Na marginesie propagandy antyszczepionkowej, to zauważyłem, że czesto ci sami ludzie używają argumentów: "Wirusa nie ma", "Wirus nie jest szkodliwy, "Testy są ściemą", "Szczepionka jest nieskuteczna", "Szczepionka jest zabójcza", "Na szczepionce się chcą nachapać" i argumentu nieetyczności szczepionki. Dla mnie jest to podejrzane, że argumenty te są propagandą która ma za cel spowodowanie możliwie największej liczby zachorowań, śmierci, załamania gospodarczego, chaosu prawnego, a nawet depopulacji osób starszych.

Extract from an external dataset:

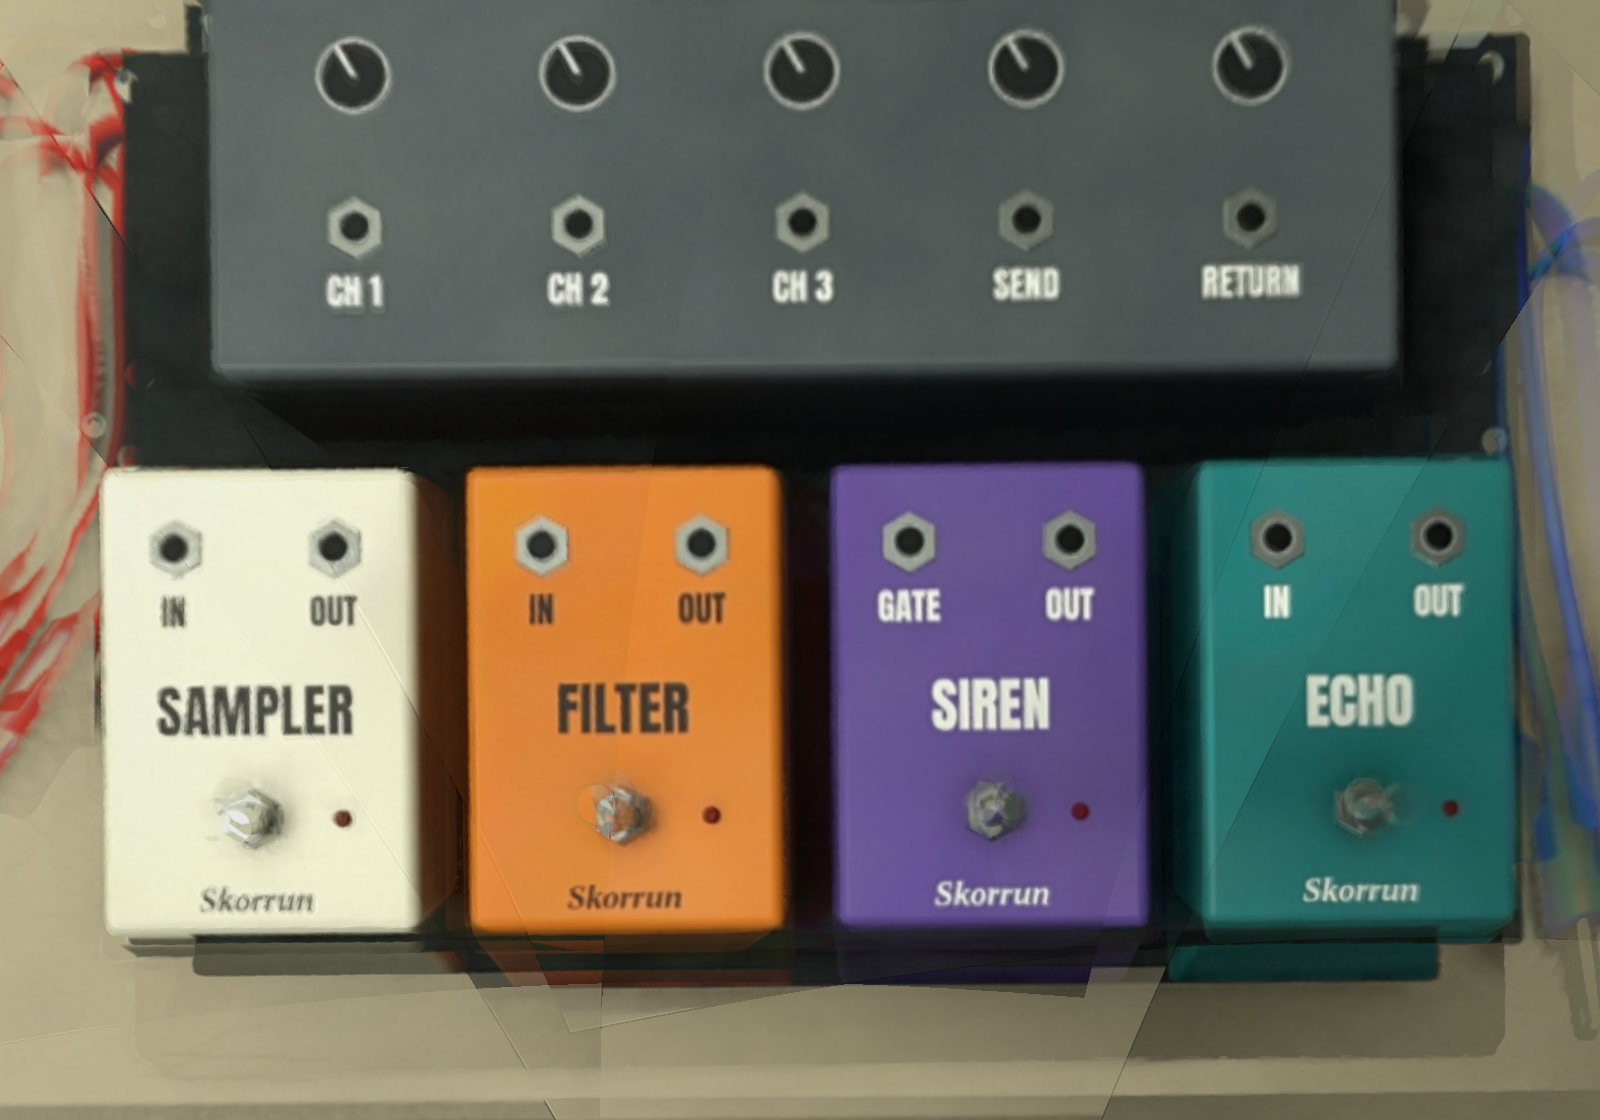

Nie zdziwiłbym się, jeśliby te argumenty były wymyślane przez środowiska "Nowego Porządku Światowego". Mają one działać na ludzi o konserwatywnych poglądach (i ich eliminować) bo celem NPŚ/NWO jest przecież depopulacja świata, a szczególnie ludzi religijnych, którzy dar życia i rodziny uważają za szczęście dane od Boga. Są oczywiście ludzie, którzy są przekonani, że nie ma mniejszego zła, np. nie zgadzają się na transfuzję krwi, nie biorą syntetycznych leków, itp. To ich wybór... Problem tylko w tym, że oni też muszą w swoim życiu zgadzać się na kompromisy, i to częściej niż im się wydaje.